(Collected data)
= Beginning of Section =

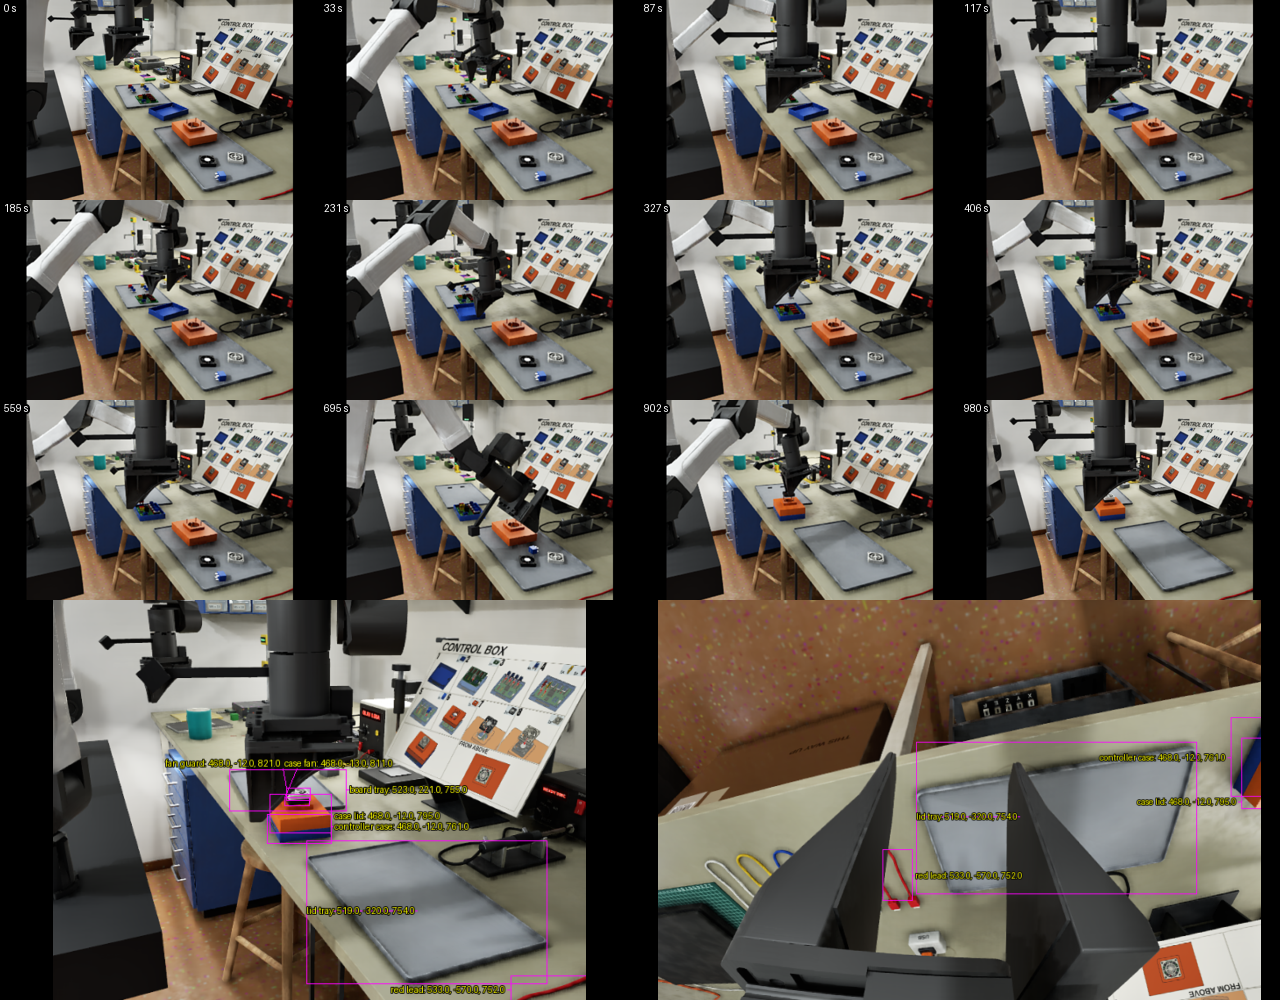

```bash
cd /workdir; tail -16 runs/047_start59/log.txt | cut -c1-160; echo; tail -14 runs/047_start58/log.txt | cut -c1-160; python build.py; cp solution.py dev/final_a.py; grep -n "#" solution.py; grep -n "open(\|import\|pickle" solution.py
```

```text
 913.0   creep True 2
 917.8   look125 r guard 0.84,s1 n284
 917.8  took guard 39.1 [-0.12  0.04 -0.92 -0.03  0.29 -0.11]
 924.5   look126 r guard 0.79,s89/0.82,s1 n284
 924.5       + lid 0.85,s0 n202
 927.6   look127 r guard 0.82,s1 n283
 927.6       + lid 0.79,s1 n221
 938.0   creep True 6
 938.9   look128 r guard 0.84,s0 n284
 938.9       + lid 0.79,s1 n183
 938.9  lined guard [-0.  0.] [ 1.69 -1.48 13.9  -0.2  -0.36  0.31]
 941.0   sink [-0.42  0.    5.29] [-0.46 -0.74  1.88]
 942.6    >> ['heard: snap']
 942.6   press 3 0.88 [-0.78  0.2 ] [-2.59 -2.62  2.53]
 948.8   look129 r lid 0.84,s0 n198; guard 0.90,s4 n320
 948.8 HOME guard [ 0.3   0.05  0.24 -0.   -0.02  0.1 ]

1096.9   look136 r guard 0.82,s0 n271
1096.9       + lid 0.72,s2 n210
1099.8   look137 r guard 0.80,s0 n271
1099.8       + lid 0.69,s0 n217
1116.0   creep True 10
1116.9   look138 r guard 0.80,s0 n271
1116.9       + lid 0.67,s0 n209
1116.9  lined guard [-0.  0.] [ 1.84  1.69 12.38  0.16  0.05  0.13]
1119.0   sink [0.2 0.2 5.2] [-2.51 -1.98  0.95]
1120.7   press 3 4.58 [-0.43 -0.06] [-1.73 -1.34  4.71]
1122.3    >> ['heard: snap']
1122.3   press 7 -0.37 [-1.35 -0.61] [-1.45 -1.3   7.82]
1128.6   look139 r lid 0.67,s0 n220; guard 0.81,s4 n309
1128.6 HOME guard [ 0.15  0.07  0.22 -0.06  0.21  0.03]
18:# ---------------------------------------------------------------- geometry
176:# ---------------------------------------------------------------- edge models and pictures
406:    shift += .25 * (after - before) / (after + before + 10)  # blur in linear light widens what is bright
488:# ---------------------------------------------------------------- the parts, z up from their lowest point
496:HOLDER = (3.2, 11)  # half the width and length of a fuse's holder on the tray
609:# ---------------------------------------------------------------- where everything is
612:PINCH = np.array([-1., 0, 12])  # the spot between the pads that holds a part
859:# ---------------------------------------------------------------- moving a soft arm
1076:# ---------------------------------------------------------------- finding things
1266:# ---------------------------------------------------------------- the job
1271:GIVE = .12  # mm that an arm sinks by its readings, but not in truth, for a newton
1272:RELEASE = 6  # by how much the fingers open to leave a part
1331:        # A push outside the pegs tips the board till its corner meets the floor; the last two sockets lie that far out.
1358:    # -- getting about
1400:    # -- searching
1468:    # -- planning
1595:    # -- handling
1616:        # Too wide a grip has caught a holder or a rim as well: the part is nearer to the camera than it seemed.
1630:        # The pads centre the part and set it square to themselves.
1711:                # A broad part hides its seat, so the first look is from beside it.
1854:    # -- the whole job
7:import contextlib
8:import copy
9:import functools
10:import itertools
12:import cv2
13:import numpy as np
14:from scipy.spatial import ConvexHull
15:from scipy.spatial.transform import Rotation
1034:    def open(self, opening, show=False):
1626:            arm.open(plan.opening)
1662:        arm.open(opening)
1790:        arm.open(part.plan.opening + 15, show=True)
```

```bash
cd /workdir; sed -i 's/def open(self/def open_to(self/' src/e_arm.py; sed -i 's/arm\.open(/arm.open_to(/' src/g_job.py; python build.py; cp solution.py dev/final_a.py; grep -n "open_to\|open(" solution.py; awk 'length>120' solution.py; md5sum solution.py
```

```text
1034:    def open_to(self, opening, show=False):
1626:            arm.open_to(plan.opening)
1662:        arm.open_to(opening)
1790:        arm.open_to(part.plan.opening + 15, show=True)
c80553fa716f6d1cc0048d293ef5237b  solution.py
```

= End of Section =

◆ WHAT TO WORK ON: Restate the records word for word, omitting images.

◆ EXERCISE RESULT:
```bash
cd /workdir; tail -16 runs/047_start59/log.txt | cut -c1-160; echo; tail -14 runs/047_start58/log.txt | cut -c1-160; python build.py; cp solution.py dev/final_a.py; grep -n "#" solution.py; grep -n "open(\|import\|pickle" solution.py
```

```text
 913.0   creep True 2
 917.8   look125 r guard 0.84,s1 n284
 917.8  took guard 39.1 [-0.12  0.04 -0.92 -0.03  0.29 -0.11]
 924.5   look126 r guard 0.79,s89/0.82,s1 n284
 924.5       + lid 0.85,s0 n202
 927.6   look127 r guard 0.82,s1 n283
 927.6       + lid 0.79,s1 n221
 938.0   creep True 6
 938.9   look128 r guard 0.84,s0 n284
 938.9       + lid 0.79,s1 n183
 938.9  lined guard [-0.  0.] [ 1.69 -1.48 13.9  -0.2  -0.36  0.31]
 941.0   sink [-0.42  0.    5.29] [-0.46 -0.74  1.88]
 942.6    >> ['heard: snap']
 942.6   press 3 0.88 [-0.78  0.2 ] [-2.59 -2.62  2.53]
 948.8   look129 r lid 0.84,s0 n198; guard 0.90,s4 n320
 948.8 HOME guard [ 0.3   0.05  0.24 -0.   -0.02  0.1 ]

1096.9   look136 r guard 0.82,s0 n271
1096.9       + lid 0.72,s2 n210
1099.8   look137 r guard 0.80,s0 n271
1099.8       + lid 0.69,s0 n217
1116.0   creep True 10
1116.9   look138 r guard 0.80,s0 n271
1116.9       + lid 0.67,s0 n209
1116.9  lined guard [-0.  0.] [ 1.84  1.69 12.38  0.16  0.05  0.13]
1119.0   sink [0.2 0.2 5.2] [-2.51 -1.98  0.95]
1120.7   press 3 4.58 [-0.43 -0.06] [-1.73 -1.34  4.71]
1122.3    >> ['heard: snap']
1122.3   press 7 -0.37 [-1.35 -0.61] [-1.45 -1.3   7.82]
1128.6   look139 r lid 0.67,s0 n220; guard 0.81,s4 n309
1128.6 HOME guard [ 0.15  0.07  0.22 -0.06  0.21  0.03]
18:# ---------------------------------------------------------------- geometry
176:# ---------------------------------------------------------------- edge models and pictures
406:    shift += .25 * (after - before) / (after + before + 10)  # blur in linear light widens what is bright
488:# ---------------------------------------------------------------- the parts, z up from their lowest point
496:HOLDER = (3.2, 11)  # half the width and length of a fuse's holder on the tray
609:# ---------------------------------------------------------------- where everything is
612:PINCH = np.array([-1., 0, 12])  # the spot between the pads that holds a part
859:# ---------------------------------------------------------------- moving a soft arm
1076:# ---------------------------------------------------------------- finding things
1266:# ---------------------------------------------------------------- the job
1271:GIVE = .12  # mm that an arm sinks by its readings, but not in truth, for a newton
1272:RELEASE = 6  # by how much the fingers open to leave a part
1331:        # A push outside the pegs tips the board till its corner meets the floor; the last two sockets lie that far out.
1358:    # -- getting about
1400:    # -- searching
1468:    # -- planning
1595:    # -- handling
1616:        # Too wide a grip has caught a holder or a rim as well: the part is nearer to the camera than it seemed.
1630:        # The pads centre the part and set it square to themselves.
1711:                # A broad part hides its seat, so the first look is from beside it.
1854:    # -- the whole job
7:import contextlib
8:import copy
9:import functools
10:import itertools
12:import cv2
13:import numpy as np
14:from scipy.spatial import ConvexHull
15:from scipy.spatial.transform import Rotation
1034:    def open(self, opening, show=False):
1626:            arm.open(plan.opening)
1662:        arm.open(opening)
1790:        arm.open(part.plan.opening + 15, show=True)
```

```bash
cd /workdir; sed -i 's/def open(self/def open_to(self/' src/e_arm.py; sed -i 's/arm\.open(/arm.open_to(/' src/g_job.py; python build.py; cp solution.py dev/final_a.py; grep -n "open_to\|open(" solution.py; awk 'length>120' solution.py; md5sum solution.py
```

```text
1034:    def open_to(self, opening, show=False):
1626:            arm.open_to(plan.opening)
1662:        arm.open_to(opening)
1790:        arm.open_to(part.plan.opening + 15, show=True)
c80553fa716f6d1cc0048d293ef5237b  solution.py
```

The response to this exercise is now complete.